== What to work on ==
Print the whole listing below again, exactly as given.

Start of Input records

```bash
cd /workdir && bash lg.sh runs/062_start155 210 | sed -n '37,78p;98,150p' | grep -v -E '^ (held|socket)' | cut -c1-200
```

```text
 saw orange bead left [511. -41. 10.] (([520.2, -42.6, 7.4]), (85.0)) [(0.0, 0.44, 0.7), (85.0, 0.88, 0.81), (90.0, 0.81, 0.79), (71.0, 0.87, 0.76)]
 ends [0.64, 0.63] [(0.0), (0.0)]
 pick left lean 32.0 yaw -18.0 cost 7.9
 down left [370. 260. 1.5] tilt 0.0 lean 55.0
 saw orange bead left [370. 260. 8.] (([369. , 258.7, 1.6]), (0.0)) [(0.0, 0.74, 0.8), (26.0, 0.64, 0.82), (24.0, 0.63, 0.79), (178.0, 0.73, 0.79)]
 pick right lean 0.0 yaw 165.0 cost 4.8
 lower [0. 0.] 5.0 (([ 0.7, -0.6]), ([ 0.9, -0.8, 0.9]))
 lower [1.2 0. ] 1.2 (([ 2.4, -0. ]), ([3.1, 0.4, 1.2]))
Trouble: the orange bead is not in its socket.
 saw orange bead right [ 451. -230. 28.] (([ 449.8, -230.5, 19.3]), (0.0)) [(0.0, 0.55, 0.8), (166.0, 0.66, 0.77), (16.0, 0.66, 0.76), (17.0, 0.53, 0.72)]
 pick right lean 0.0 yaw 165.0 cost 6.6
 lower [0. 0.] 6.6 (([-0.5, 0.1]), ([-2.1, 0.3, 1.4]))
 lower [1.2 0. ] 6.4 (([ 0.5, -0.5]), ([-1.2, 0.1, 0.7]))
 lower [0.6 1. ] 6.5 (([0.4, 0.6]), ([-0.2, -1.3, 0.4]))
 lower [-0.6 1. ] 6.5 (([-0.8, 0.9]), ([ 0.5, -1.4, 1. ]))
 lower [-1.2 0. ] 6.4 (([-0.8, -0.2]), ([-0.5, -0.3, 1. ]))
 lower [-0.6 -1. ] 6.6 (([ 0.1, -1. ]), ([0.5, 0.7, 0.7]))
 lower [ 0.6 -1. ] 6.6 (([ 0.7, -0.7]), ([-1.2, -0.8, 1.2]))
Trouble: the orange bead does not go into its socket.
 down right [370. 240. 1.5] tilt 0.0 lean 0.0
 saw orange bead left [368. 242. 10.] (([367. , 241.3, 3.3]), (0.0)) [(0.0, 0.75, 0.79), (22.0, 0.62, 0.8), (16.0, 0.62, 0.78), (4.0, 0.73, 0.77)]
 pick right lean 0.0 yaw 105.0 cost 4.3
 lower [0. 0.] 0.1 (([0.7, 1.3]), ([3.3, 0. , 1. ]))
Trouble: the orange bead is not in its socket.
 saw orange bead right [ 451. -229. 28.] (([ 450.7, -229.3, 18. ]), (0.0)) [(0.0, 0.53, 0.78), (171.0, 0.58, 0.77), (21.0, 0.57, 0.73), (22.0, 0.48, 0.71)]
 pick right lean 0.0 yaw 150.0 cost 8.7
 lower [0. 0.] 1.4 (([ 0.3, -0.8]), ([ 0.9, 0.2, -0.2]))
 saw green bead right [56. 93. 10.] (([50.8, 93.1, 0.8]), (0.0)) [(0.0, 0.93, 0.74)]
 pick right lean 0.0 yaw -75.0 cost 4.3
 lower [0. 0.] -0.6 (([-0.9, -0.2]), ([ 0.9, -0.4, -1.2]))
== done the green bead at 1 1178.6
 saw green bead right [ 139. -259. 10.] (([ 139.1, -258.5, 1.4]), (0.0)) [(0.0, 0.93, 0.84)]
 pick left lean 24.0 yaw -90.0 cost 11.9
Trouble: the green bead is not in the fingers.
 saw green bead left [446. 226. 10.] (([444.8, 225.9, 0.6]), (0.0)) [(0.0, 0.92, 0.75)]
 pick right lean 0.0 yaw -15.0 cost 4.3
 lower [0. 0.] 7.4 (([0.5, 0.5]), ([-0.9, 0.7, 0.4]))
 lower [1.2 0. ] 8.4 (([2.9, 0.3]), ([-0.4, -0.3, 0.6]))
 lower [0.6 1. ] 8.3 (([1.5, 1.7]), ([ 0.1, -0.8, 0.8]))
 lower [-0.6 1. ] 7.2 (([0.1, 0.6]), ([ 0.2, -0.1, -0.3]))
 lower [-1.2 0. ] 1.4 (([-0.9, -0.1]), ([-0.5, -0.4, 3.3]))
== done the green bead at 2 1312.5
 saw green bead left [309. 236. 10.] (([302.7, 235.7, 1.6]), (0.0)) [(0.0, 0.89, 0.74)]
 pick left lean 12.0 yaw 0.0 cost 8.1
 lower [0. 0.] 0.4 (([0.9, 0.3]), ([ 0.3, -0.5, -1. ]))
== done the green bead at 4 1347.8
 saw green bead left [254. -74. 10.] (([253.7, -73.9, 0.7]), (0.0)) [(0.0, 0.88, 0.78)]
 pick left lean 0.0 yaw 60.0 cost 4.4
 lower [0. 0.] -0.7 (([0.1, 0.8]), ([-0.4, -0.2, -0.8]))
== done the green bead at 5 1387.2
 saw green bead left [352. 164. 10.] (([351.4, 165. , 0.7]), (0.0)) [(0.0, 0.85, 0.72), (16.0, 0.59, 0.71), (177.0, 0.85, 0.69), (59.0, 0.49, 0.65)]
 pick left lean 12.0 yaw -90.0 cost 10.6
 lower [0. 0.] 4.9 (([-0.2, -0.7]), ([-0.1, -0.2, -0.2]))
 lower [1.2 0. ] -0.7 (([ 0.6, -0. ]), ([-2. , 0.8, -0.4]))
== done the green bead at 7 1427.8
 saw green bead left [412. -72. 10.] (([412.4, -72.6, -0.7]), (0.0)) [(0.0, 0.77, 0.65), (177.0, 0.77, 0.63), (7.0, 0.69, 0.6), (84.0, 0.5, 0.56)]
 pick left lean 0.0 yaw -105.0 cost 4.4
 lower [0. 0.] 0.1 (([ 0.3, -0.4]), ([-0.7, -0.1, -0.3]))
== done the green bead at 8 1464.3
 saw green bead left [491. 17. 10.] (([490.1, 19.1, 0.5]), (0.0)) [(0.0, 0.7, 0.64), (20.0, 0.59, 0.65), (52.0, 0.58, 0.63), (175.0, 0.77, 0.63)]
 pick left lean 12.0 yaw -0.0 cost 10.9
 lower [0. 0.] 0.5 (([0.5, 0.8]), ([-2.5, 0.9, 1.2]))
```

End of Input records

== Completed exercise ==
```bash
cd /workdir && bash lg.sh runs/062_start155 210 | sed -n '37,78p;98,150p' | grep -v -E '^ (held|socket)' | cut -c1-200
```

```text
 saw orange bead left [511. -41. 10.] (([520.2, -42.6, 7.4]), (85.0)) [(0.0, 0.44, 0.7), (85.0, 0.88, 0.81), (90.0, 0.81, 0.79), (71.0, 0.87, 0.76)]
 ends [0.64, 0.63] [(0.0), (0.0)]
 pick left lean 32.0 yaw -18.0 cost 7.9
 down left [370. 260. 1.5] tilt 0.0 lean 55.0
 saw orange bead left [370. 260. 8.] (([369. , 258.7, 1.6]), (0.0)) [(0.0, 0.74, 0.8), (26.0, 0.64, 0.82), (24.0, 0.63, 0.79), (178.0, 0.73, 0.79)]
 pick right lean 0.0 yaw 165.0 cost 4.8
 lower [0. 0.] 5.0 (([ 0.7, -0.6]), ([ 0.9, -0.8, 0.9]))
 lower [1.2 0. ] 1.2 (([ 2.4, -0. ]), ([3.1, 0.4, 1.2]))
Trouble: the orange bead is not in its socket.
 saw orange bead right [ 451. -230. 28.] (([ 449.8, -230.5, 19.3]), (0.0)) [(0.0, 0.55, 0.8), (166.0, 0.66, 0.77), (16.0, 0.66, 0.76), (17.0, 0.53, 0.72)]
 pick right lean 0.0 yaw 165.0 cost 6.6
 lower [0. 0.] 6.6 (([-0.5, 0.1]), ([-2.1, 0.3, 1.4]))
 lower [1.2 0. ] 6.4 (([ 0.5, -0.5]), ([-1.2, 0.1, 0.7]))
 lower [0.6 1. ] 6.5 (([0.4, 0.6]), ([-0.2, -1.3, 0.4]))
 lower [-0.6 1. ] 6.5 (([-0.8, 0.9]), ([ 0.5, -1.4, 1. ]))
 lower [-1.2 0. ] 6.4 (([-0.8, -0.2]), ([-0.5, -0.3, 1. ]))
 lower [-0.6 -1. ] 6.6 (([ 0.1, -1. ]), ([0.5, 0.7, 0.7]))
 lower [ 0.6 -1. ] 6.6 (([ 0.7, -0.7]), ([-1.2, -0.8, 1.2]))
Trouble: the orange bead does not go into its socket.
 down right [370. 240. 1.5] tilt 0.0 lean 0.0
 saw orange bead left [368. 242. 10.] (([367. , 241.3, 3.3]), (0.0)) [(0.0, 0.75, 0.79), (22.0, 0.62, 0.8), (16.0, 0.62, 0.78), (4.0, 0.73, 0.77)]
 pick right lean 0.0 yaw 105.0 cost 4.3
 lower [0. 0.] 0.1 (([0.7, 1.3]), ([3.3, 0. , 1. ]))
Trouble: the orange bead is not in its socket.
 saw orange bead right [ 451. -229. 28.] (([ 450.7, -229.3, 18. ]), (0.0)) [(0.0, 0.53, 0.78), (171.0, 0.58, 0.77), (21.0, 0.57, 0.73), (22.0, 0.48, 0.71)]
 pick right lean 0.0 yaw 150.0 cost 8.7
 lower [0. 0.] 1.4 (([ 0.3, -0.8]), ([ 0.9, 0.2, -0.2]))
 saw green bead right [56. 93. 10.] (([50.8, 93.1, 0.8]), (0.0)) [(0.0, 0.93, 0.74)]
 pick right lean 0.0 yaw -75.0 cost 4.3
 lower [0. 0.] -0.6 (([-0.9, -0.2]), ([ 0.9, -0.4, -1.2]))
== done the green bead at 1 1178.6
 saw green bead right [ 139. -259. 10.] (([ 139.1, -258.5, 1.4]), (0.0)) [(0.0, 0.93, 0.84)]
 pick left lean 24.0 yaw -90.0 cost 11.9
Trouble: the green bead is not in the fingers.
 saw green bead left [446. 226. 10.] (([444.8, 225.9, 0.6]), (0.0)) [(0.0, 0.92, 0.75)]
 pick right lean 0.0 yaw -15.0 cost 4.3
 lower [0. 0.] 7.4 (([0.5, 0.5]), ([-0.9, 0.7, 0.4]))
 lower [1.2 0. ] 8.4 (([2.9, 0.3]), ([-0.4, -0.3, 0.6]))
 lower [0.6 1. ] 8.3 (([1.5, 1.7]), ([ 0.1, -0.8, 0.8]))
 lower [-0.6 1. ] 7.2 (([0.1, 0.6]), ([ 0.2, -0.1, -0.3]))
 lower [-1.2 0. ] 1.4 (([-0.9, -0.1]), ([-0.5, -0.4, 3.3]))
== done the green bead at 2 1312.5
 saw green bead left [309. 236. 10.] (([302.7, 235.7, 1.6]), (0.0)) [(0.0, 0.89, 0.74)]
 pick left lean 12.0 yaw 0.0 cost 8.1
 lower [0. 0.] 0.4 (([0.9, 0.3]), ([ 0.3, -0.5, -1. ]))
== done the green bead at 4 1347.8
 saw green bead left [254. -74. 10.] (([253.7, -73.9, 0.7]), (0.0)) [(0.0, 0.88, 0.78)]
 pick left lean 0.0 yaw 60.0 cost 4.4
 lower [0. 0.] -0.7 (([0.1, 0.8]), ([-0.4, -0.2, -0.8]))
== done the green bead at 5 1387.2
 saw green bead left [352. 164. 10.] (([351.4, 165. , 0.7]), (0.0)) [(0.0, 0.85, 0.72), (16.0, 0.59, 0.71), (177.0, 0.85, 0.69), (59.0, 0.49, 0.65)]
 pick left lean 12.0 yaw -90.0 cost 10.6
 lower [0. 0.] 4.9 (([-0.2, -0.7]), ([-0.1, -0.2, -0.2]))
 lower [1.2 0. ] -0.7 (([ 0.6, -0. ]), ([-2. , 0.8, -0.4]))
== done the green bead at 7 1427.8
 saw green bead left [412. -72. 10.] (([412.4, -72.6, -0.7]), (0.0)) [(0.0, 0.77, 0.65), (177.0, 0.77, 0.63), (7.0, 0.69, 0.6), (84.0, 0.5, 0.56)]
 pick left lean 0.0 yaw -105.0 cost 4.4
 lower [0. 0.] 0.1 (([ 0.3, -0.4]), ([-0.7, -0.1, -0.3]))
== done the green bead at 8 1464.3
 saw green bead left [491. 17. 10.] (([490.1, 19.1, 0.5]), (0.0)) [(0.0, 0.7, 0.64), (20.0, 0.59, 0.65), (52.0, 0.58, 0.63), (175.0, 0.77, 0.63)]
 pick left lean 12.0 yaw -0.0 cost 10.9
 lower [0. 0.] 0.5 (([0.5, 0.8]), ([-2.5, 0.9, 1.2]))
```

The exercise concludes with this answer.